Math is not only the last letter in STEM or STEAM, it is the only one that we do not picture as experimental. We don’t imagine students learning science without doing experiments. We don’t imagine them learning technology without writing code, or learning engineering without building models, or learning art without messing with paint, clay, or paper. Yet, we easily imagine learning math without experimenting. In fact, it is rare that students ever do a math experiment or think about math that does not have a “right” answer.

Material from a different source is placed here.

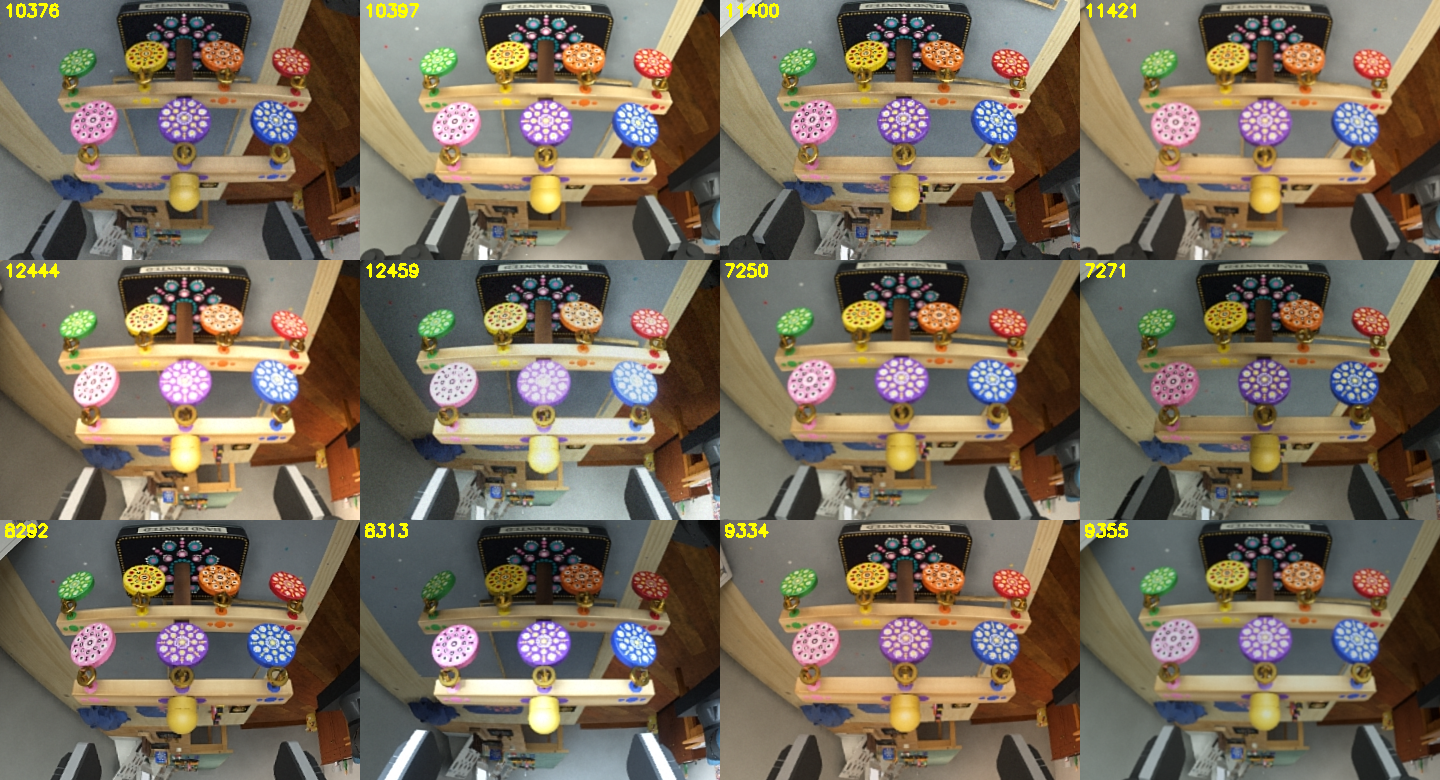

I learned to experiment from one of my great teachers, Walt Hunter. I even had the great good fortune to also being his chemistry lab assistant my senior year in high school. That I did not fall in love with chemistry was not his fault; I had just loved physics since I was 7 years old. But I did fall in love with experimentation, and like Walt I gained a deep belief that learning to experiment should be an essential aspect of every student’s education. I brought that belief to my physics classes replacing teacher demonstration with student experimentation. I took it to my Jr. High math classes, where I made my students worksheets that let them play with numbers and mathematical patterns. I carried it to my focus on manipulatives as a math coordinator, and I bring it to What if Math.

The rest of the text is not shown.